Laboratory Quality Specialist in Kidlington

Right to Work Candidates must be based in the UK and have the right to work in the UK. We do not offer UK visa sponsorship for this UK‑based role.

About this Role This role is advertised for a Laboratory Quality Specialist in Oxford. The specialist should have a good understanding of accredited histopathology laboratory operations in the context of clinical trials and digital clinical laboratory and reporting services. The role is centered on proactively improving quality processes by preventing errors, defects and operational inefficiencies within laboratory workflows. It involves establishing and monitoring quality metrics across laboratory processes, analysing quality data, and leading root‑cause investigations and continuous improvement initiatives to enhance overall laboratory performance. Additionally, the specialist will implement, oversee and promote the laboratory quality management system.
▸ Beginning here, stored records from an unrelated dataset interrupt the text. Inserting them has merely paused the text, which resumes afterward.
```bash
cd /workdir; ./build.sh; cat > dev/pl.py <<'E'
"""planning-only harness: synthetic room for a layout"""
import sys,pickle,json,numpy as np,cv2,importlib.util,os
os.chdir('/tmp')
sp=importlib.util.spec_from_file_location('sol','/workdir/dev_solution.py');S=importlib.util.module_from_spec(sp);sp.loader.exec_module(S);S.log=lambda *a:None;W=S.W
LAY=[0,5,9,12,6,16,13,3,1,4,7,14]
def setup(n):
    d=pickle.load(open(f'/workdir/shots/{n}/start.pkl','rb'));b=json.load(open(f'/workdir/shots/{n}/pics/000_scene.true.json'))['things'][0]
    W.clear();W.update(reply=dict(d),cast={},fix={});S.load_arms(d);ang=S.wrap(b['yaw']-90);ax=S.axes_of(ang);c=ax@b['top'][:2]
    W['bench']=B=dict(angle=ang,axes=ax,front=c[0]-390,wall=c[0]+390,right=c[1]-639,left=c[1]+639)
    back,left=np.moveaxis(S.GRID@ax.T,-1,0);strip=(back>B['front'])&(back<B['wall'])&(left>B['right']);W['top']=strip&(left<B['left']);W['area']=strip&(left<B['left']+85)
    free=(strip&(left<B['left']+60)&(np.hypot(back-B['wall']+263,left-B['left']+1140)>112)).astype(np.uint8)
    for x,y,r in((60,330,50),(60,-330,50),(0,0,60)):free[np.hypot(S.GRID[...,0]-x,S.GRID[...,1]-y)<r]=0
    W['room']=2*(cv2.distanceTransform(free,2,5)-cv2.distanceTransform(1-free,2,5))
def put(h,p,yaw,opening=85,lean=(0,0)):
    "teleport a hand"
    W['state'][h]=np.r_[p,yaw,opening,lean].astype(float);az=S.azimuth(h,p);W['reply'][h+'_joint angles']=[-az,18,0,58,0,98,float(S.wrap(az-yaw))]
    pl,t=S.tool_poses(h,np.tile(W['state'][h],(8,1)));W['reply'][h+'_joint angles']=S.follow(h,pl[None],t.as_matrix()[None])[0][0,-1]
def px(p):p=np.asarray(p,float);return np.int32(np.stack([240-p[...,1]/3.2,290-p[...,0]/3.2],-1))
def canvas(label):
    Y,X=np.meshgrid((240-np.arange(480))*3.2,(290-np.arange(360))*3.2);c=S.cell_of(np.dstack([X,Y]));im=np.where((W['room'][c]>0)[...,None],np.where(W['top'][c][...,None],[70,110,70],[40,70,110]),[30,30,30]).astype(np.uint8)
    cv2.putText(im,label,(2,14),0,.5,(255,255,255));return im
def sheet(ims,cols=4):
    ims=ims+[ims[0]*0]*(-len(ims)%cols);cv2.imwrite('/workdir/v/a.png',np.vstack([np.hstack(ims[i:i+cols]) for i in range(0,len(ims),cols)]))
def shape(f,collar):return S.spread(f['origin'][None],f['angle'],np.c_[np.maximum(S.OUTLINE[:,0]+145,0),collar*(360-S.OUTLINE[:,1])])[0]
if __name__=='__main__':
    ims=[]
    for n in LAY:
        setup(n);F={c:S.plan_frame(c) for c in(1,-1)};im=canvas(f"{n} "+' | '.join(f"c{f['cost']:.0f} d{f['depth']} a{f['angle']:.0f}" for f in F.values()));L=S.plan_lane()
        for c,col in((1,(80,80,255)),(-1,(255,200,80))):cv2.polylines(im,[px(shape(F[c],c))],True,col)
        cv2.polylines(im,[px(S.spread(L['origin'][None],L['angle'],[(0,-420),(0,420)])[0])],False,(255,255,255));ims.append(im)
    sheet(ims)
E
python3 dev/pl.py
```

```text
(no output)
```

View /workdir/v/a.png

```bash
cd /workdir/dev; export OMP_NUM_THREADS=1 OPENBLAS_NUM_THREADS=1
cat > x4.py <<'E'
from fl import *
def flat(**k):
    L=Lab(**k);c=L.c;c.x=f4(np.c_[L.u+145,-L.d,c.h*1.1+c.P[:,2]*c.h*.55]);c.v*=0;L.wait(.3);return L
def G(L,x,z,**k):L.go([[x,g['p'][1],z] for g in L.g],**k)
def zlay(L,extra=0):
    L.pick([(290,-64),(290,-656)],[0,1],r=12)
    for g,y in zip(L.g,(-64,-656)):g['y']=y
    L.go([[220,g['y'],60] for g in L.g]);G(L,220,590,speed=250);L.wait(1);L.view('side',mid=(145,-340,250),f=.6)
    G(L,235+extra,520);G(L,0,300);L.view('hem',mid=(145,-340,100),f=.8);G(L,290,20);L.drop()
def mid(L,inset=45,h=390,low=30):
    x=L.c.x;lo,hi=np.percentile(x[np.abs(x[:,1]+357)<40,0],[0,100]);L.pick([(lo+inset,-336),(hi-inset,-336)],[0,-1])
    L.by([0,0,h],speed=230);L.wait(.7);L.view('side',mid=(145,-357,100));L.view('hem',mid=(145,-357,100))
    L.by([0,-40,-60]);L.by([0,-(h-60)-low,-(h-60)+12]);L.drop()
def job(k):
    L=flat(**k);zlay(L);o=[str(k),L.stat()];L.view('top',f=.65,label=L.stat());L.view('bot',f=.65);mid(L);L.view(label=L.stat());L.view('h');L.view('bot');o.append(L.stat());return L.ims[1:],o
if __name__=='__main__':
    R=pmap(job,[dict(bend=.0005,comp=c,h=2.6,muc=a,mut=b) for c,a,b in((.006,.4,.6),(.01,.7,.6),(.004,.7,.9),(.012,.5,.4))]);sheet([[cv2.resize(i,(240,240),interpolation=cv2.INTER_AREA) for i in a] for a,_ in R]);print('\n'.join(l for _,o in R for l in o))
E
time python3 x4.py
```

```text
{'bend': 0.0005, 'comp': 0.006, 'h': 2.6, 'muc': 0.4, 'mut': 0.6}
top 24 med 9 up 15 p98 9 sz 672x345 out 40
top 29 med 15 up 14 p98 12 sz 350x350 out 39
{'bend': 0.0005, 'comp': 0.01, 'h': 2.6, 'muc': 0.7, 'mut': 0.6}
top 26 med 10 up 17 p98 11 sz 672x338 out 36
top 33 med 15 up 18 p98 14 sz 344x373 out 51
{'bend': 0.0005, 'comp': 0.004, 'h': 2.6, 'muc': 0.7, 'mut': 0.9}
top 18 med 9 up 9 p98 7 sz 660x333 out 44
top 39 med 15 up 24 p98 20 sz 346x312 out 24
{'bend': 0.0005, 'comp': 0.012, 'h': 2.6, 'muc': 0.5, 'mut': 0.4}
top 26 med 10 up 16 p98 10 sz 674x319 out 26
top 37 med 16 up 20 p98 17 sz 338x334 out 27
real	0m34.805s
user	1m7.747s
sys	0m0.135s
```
You will be successful in this role if you are proactive, adept at engaging diverse stakeholders, innovative in problem‑solving, and collaborative within a team environment.

Responsibilities

• Support digital scanning and histopathology laboratory operations in the UK.
• Lead and coordinate data‑driven quality improvement initiatives by overseeing data monitoring, conducting root‑cause analysis and developing improvement plans, while driving effective change management within the quality management system.
• Evaluate and streamline end‑to‑end processes and procedures from customer onboarding to post‑delivery of services.
• Support automation and reduction of manual processes using technology.
• Oversee document control within the laboratory to ensure documents are reviewed, streamlined and correctly managed in line with the document control procedure.
• Develop and implement laboratory policies and procedures to ISO 15189:2022, GLP and IHC GCP requirements, ensuring quality and integrity of laboratory data.
• Maintain UKAS accreditation for laboratory operations and services to ISO 15189:2022.
• Oversee the audit calendar for the laboratory; ensure all internal and supplier audits are carried out timely, in liaison with the Operations Manager.
• Conduct and monitor laboratory audit non‑conformance, CAPAs and error logs; liaise with the Operations Manager to ensure actions are appropriately delegated and closed within the required timeframe.
• Compile error log reports monthly and provide monthly trend analysis for KPI reviews.
• Work closely with managers to advise and support staff in the implementation of the quality management system, particularly regarding documentation, training, audit and non‑conformance management.
• Act as the point of contact for the Quality Manager within the laboratory and ensure relevant instructions and information are disseminated.
• Ensure all employees are aware of their responsibilities with regards to quality management, are adequately trained, and have completed relevant competencies for quality tasks.
• Manage participation in the EQA schemes that the laboratory subscribes to, on behalf of the Operations Managers.
• Liaise regularly with the Operations Manager on quality management issues, identify areas of concern and take action where necessary, sharing learning and best practice with other services within the company.
• Work with the Operations Manager in the provision and collation of evidence for UKAS, assisting the Quality Manager with closing non‑conformities and implementing corrective actions.
• Coordinate regulatory audits of laboratory services as required (e.g., UKAS, MHRA).
• Support the development and implementation of AI‑assisted pathology tools for clinical and preclinical use, ensuring regulatory acceptance as applicable.
• Support any other duties as assigned by quality management.
• Periodic international travel to company sites may be required, up to 10% travel.
• Training required for the role may include ISMS, GLP, DocuSign and GDPR/HIPAA awareness.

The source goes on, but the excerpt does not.